07 février 2014

Les Enfants du Paradis, d’après le scénario de Jacques Prévert

Adaptation de Philippe Honoré.
Mise en scène Philippe Person avec Yann Bougeard, Florence Le Corre-Person, Philippe Person ou Pascal Thoreau, Sylvie Van Cleven ; décor : Vincent Blot ; lumières : Alexandre Dujardin ; costumes : Marion Robillard et Bédite Poupon-Joyeux.

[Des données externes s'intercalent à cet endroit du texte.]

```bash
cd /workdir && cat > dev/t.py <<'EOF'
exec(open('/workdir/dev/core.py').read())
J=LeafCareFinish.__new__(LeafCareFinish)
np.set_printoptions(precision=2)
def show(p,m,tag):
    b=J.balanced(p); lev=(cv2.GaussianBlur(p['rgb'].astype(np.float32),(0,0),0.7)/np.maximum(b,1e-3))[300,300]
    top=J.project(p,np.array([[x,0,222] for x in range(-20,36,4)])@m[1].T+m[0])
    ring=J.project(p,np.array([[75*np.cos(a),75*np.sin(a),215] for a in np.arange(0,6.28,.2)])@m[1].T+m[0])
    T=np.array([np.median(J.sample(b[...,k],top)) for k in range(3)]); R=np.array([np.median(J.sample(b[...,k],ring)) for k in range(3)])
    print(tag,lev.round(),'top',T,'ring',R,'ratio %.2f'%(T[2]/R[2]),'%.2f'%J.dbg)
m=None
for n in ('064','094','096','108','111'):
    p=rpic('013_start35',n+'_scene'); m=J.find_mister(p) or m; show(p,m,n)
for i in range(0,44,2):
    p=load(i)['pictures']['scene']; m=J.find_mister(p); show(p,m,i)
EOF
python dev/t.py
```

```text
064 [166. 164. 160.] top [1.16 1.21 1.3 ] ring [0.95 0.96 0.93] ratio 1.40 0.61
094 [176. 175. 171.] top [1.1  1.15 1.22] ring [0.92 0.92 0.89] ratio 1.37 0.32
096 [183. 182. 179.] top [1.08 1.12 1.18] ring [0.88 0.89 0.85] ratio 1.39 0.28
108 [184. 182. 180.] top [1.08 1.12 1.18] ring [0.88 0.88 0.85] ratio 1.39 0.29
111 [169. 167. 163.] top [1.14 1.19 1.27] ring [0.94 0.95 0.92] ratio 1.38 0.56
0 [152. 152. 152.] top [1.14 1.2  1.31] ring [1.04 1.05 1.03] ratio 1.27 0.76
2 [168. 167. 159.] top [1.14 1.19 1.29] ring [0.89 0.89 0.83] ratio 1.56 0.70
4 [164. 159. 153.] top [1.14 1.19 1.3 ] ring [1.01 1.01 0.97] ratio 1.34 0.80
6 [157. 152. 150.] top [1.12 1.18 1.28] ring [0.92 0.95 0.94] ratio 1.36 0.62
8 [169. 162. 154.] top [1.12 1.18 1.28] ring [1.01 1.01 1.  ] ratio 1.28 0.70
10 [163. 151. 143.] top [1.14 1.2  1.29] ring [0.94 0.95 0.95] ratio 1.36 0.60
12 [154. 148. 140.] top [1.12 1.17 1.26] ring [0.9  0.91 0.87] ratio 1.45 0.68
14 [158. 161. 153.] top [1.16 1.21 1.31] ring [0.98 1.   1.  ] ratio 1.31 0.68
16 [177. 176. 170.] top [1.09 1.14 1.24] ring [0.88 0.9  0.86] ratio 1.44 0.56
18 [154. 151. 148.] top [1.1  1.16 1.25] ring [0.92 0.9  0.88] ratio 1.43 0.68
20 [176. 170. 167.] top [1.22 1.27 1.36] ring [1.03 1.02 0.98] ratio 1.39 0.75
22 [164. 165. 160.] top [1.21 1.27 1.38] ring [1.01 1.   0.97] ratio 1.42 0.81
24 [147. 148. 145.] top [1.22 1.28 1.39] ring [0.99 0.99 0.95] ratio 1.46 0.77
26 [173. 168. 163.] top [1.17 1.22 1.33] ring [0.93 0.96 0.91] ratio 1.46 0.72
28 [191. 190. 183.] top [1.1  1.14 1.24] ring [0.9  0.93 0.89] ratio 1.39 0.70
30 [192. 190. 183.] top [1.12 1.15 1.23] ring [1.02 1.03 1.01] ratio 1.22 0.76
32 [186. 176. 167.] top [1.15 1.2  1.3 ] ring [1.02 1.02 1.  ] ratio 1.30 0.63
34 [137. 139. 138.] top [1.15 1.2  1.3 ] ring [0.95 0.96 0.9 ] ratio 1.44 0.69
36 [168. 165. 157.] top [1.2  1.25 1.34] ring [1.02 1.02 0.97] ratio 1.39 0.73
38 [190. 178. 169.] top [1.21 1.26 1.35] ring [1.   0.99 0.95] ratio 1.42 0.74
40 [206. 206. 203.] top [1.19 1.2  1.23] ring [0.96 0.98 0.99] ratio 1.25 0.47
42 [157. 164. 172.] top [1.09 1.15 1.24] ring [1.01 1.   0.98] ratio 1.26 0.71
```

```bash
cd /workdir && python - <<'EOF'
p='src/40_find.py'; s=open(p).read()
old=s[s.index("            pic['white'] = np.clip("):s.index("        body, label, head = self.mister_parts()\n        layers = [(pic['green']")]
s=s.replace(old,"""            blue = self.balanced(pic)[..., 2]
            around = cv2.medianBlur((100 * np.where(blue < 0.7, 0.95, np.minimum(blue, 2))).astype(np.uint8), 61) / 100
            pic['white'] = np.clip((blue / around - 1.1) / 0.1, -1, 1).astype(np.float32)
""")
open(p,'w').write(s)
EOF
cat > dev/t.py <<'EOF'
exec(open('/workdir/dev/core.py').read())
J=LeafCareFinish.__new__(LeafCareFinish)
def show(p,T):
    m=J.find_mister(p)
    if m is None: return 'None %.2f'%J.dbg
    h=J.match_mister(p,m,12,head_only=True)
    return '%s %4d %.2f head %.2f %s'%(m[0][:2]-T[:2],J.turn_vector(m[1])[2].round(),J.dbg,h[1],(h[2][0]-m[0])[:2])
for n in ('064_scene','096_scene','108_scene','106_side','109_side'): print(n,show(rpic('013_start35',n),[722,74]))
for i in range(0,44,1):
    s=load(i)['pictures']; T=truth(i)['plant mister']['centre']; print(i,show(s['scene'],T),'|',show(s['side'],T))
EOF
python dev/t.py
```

C’était une gageure de faire atterrir sur des planches ce que Prévert avait dédié à un espace aussi intemporel qu’onirique: l’adaptateur en convient en toute modestie. Mais l’idée de le faire jouer au Lucernaire, théâtre estampillé d’art et d’essai, était la bonne. Car un certain humour décalé y règne et on sait que Prévert ne se prenait pas toujours au sérieux et qu’il a fallu que ses amis le contraignent à publier ce qui lui passait par la tête et le cœur à travers les mots. Il savait qu’enfants nous descendons du paradis sans avoir eu besoin d’escales. Deux comédiennes et deux comédiens sont tour à tour voire ensemble sur les planches, parfois assis. Ils assistent aux prestations de leurs confrères et consœurs, et tout décolle vite sous de modestes guirlandes. Les rideaux de fond bougent, de simples coffres genre 'de déménagement' s’ouvrent, parfois investis par l’un de nos quatre. Les mots débarquent, s’accostent, les personnages se rapprochent, s’interpellent, s’écoutent : tendres (elles) ou inquiets (eux, plutôt). Ils se répondent pourtant toujours et puis s’étreignent. Des effets dits ‘spéciaux’, des fumées qui mangent l’atmosphère du plateau et font tousser des spectateurs vaguement semi-allergiques ? Oui mais les comédiens n’ont pas à être modestes car leurs performances sont généreuses et tendres. Mentions spéciales pour toutes et tous et surtout pour… Nous ne dirons rien, à vous de jouer. Ce spectacle sera repris cet été au Festival-Off d’Avignon à l’excellent Théâtre des Carmes.
Lucernaire, Centre National d’art et d’essai, 53 rue Notre Dame des Champs, 75006 Paris. Du mardi au samedi à 20 heures et le dimanche à 15 heures. Réservations : 01 45 44 57 34.